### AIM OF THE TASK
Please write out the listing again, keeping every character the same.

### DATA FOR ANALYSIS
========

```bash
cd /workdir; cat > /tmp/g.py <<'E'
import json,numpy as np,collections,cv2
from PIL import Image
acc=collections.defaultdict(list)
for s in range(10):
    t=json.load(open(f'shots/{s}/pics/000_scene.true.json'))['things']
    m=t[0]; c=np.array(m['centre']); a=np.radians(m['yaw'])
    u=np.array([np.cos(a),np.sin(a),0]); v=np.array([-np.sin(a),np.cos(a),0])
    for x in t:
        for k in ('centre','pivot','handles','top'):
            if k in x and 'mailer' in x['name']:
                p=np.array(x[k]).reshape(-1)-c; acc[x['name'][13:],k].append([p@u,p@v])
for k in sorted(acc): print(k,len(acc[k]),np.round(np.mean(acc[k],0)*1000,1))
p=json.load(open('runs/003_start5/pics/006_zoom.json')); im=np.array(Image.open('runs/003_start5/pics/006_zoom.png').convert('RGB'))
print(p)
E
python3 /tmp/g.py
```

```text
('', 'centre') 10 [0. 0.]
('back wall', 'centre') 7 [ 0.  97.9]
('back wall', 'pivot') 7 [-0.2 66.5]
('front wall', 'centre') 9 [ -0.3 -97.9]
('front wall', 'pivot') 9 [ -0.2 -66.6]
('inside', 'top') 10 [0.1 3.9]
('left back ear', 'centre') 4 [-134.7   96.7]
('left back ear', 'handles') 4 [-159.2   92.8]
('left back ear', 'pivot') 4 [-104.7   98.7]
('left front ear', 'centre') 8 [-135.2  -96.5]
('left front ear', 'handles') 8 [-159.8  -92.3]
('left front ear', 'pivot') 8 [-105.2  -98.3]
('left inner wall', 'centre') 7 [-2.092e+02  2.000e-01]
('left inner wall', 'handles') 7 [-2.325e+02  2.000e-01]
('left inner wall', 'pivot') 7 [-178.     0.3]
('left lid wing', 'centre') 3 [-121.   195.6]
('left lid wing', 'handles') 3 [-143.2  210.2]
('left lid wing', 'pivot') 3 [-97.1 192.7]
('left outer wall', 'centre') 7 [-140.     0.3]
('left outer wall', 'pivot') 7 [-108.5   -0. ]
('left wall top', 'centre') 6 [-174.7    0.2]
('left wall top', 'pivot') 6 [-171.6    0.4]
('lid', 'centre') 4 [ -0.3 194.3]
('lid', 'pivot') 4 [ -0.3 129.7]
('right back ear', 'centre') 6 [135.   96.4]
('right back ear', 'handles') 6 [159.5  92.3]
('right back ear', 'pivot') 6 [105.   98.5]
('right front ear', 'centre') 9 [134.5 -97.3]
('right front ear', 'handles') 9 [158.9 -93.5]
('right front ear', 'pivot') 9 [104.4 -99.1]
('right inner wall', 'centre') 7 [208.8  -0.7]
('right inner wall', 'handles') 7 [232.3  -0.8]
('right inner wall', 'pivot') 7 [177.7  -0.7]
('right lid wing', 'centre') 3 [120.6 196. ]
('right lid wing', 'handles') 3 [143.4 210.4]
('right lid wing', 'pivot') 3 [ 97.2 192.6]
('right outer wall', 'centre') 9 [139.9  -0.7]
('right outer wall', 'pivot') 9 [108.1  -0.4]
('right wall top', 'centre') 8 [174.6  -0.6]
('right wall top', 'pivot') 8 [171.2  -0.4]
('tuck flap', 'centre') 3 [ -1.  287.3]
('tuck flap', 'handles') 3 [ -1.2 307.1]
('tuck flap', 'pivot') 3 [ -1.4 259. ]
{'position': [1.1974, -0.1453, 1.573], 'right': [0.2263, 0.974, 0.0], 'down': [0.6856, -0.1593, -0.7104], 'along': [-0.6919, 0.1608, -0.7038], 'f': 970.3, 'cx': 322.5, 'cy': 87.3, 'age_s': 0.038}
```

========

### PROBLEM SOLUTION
```bash
cd /workdir; cat > /tmp/g.py <<'E'
import json,numpy as np,collections,cv2
from PIL import Image
acc=collections.defaultdict(list)
for s in range(10):
    t=json.load(open(f'shots/{s}/pics/000_scene.true.json'))['things']
    m=t[0]; c=np.array(m['centre']); a=np.radians(m['yaw'])
    u=np.array([np.cos(a),np.sin(a),0]); v=np.array([-np.sin(a),np.cos(a),0])
    for x in t:
        for k in ('centre','pivot','handles','top'):
            if k in x and 'mailer' in x['name']:
                p=np.array(x[k]).reshape(-1)-c; acc[x['name'][13:],k].append([p@u,p@v])
for k in sorted(acc): print(k,len(acc[k]),np.round(np.mean(acc[k],0)*1000,1))
p=json.load(open('runs/003_start5/pics/006_zoom.json')); im=np.array(Image.open('runs/003_start5/pics/006_zoom.png').convert('RGB'))
print(p)
E
python3 /tmp/g.py
```

```text
('', 'centre') 10 [0. 0.]
('back wall', 'centre') 7 [ 0.  97.9]
('back wall', 'pivot') 7 [-0.2 66.5]
('front wall', 'centre') 9 [ -0.3 -97.9]
('front wall', 'pivot') 9 [ -0.2 -66.6]
('inside', 'top') 10 [0.1 3.9]
('left back ear', 'centre') 4 [-134.7   96.7]
('left back ear', 'handles') 4 [-159.2   92.8]
('left back ear', 'pivot') 4 [-104.7   98.7]
('left front ear', 'centre') 8 [-135.2  -96.5]
('left front ear', 'handles') 8 [-159.8  -92.3]
('left front ear', 'pivot') 8 [-105.2  -98.3]
('left inner wall', 'centre') 7 [-2.092e+02  2.000e-01]
('left inner wall', 'handles') 7 [-2.325e+02  2.000e-01]
('left inner wall', 'pivot') 7 [-178.     0.3]
('left lid wing', 'centre') 3 [-121.   195.6]
('left lid wing', 'handles') 3 [-143.2  210.2]
('left lid wing', 'pivot') 3 [-97.1 192.7]
('left outer wall', 'centre') 7 [-140.     0.3]
('left outer wall', 'pivot') 7 [-108.5   -0. ]
('left wall top', 'centre') 6 [-174.7    0.2]
('left wall top', 'pivot') 6 [-171.6    0.4]
('lid', 'centre') 4 [ -0.3 194.3]
('lid', 'pivot') 4 [ -0.3 129.7]
('right back ear', 'centre') 6 [135.   96.4]
('right back ear', 'handles') 6 [159.5  92.3]
('right back ear', 'pivot') 6 [105.   98.5]
('right front ear', 'centre') 9 [134.5 -97.3]
('right front ear', 'handles') 9 [158.9 -93.5]
('right front ear', 'pivot') 9 [104.4 -99.1]
('right inner wall', 'centre') 7 [208.8  -0.7]
('right inner wall', 'handles') 7 [232.3  -0.8]
('right inner wall', 'pivot') 7 [177.7  -0.7]
('right lid wing', 'centre') 3 [120.6 196. ]
('right lid wing', 'handles') 3 [143.4 210.4]
('right lid wing', 'pivot') 3 [ 97.2 192.6]
('right outer wall', 'centre') 9 [139.9  -0.7]
('right outer wall', 'pivot') 9 [108.1  -0.4]
('right wall top', 'centre') 8 [174.6  -0.6]
('right wall top', 'pivot') 8 [171.2  -0.4]
('tuck flap', 'centre') 3 [ -1.  287.3]
('tuck flap', 'handles') 3 [ -1.2 307.1]
('tuck flap', 'pivot') 3 [ -1.4 259. ]
{'position': [1.1974, -0.1453, 1.573], 'right': [0.2263, 0.974, 0.0], 'down': [0.6856, -0.1593, -0.7104], 'along': [-0.6919, 0.1608, -0.7038], 'f': 970.3, 'cx': 322.5, 'cy': 87.3, 'age_s': 0.038}
```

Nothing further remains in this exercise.